登録:2022-11-04 03:11 修正:2022-11-04 09:21
現場への緊急出動要請も、龍山警察署 
「尹大統領退陣」集会規制を理由に拒否 
機動隊、夕食を終え9時30分に現場に到着
先月29日に圧死惨事が起きたソウル龍山区の梨泰院駅1番出口付近の路地。3日午前の様子/聯合ニュース

 梨泰院(イテウォン)惨事が発生する2時間30分前に現場を指揮していた警察官が龍山(ヨンサン)警察署に交通機動隊を送ってほしいと要請していたものの、龍山署は近隣の大統領室近くで行われていた「尹錫悦(ユン・ソクヨル)大統領退陣を求めるろうそく集会」への対応を理由に応じていなかったことが明らかになった。集会管理が終わった機動隊は、夕食を終えてようやく夜9時30分に事故現場に投入された。

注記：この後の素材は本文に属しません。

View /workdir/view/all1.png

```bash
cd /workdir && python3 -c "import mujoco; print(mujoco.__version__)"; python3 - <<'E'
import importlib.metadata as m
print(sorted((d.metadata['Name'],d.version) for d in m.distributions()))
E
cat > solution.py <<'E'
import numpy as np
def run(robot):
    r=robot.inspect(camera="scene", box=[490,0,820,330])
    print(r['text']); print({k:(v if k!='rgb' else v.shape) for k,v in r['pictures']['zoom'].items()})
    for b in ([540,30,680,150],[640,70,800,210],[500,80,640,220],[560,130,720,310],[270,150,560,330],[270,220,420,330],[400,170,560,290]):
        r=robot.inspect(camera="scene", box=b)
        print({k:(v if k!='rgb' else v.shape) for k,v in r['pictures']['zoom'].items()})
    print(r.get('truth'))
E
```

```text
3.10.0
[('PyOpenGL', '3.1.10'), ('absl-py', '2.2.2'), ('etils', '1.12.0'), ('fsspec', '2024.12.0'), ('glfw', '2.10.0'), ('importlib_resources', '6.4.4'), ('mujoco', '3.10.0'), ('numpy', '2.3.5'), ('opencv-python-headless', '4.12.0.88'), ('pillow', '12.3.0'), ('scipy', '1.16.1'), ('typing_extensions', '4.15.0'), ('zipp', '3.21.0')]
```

 3日の本紙の取材を総合すると、29日に梨泰院の現場で状況を管理していた龍山署所属の警察官は、午後7時34分ごろに交通課に交通機動隊(20人規模)の出動を緊急要請したが、龍山署は応じていなかった。この警察官は「夜7時過ぎに現場から交通課に機動隊を出動させてくれと伝えたが、2時間ほど過ぎた夜9時ごろに交通課から、集会が終わったので支援可能だという返事が来た」と明かした。

 現場から交通機動隊の出動を求める1時間ほど前の午後6時34分には、すでに最初の通報者が「人が押し合って圧死しそうだ。進入路で人数規制などの措置を取るべきだと思う」と訴えていたため、出動要請の時点ですでにかなりの人数が集まっていたが、龍山署が交通機動隊を派遣したのは集会終了後だった。

 惨事当日、事故現場から約2キロ離れた大統領室の近くの三角地(サムガクチ)駅では午後4時から進歩団体からなる「ろうそく勝利転換行動」が主管する「キム・ゴンヒ特検、尹錫悦退陣のための全国集中ろうそく大行進」が行われていた。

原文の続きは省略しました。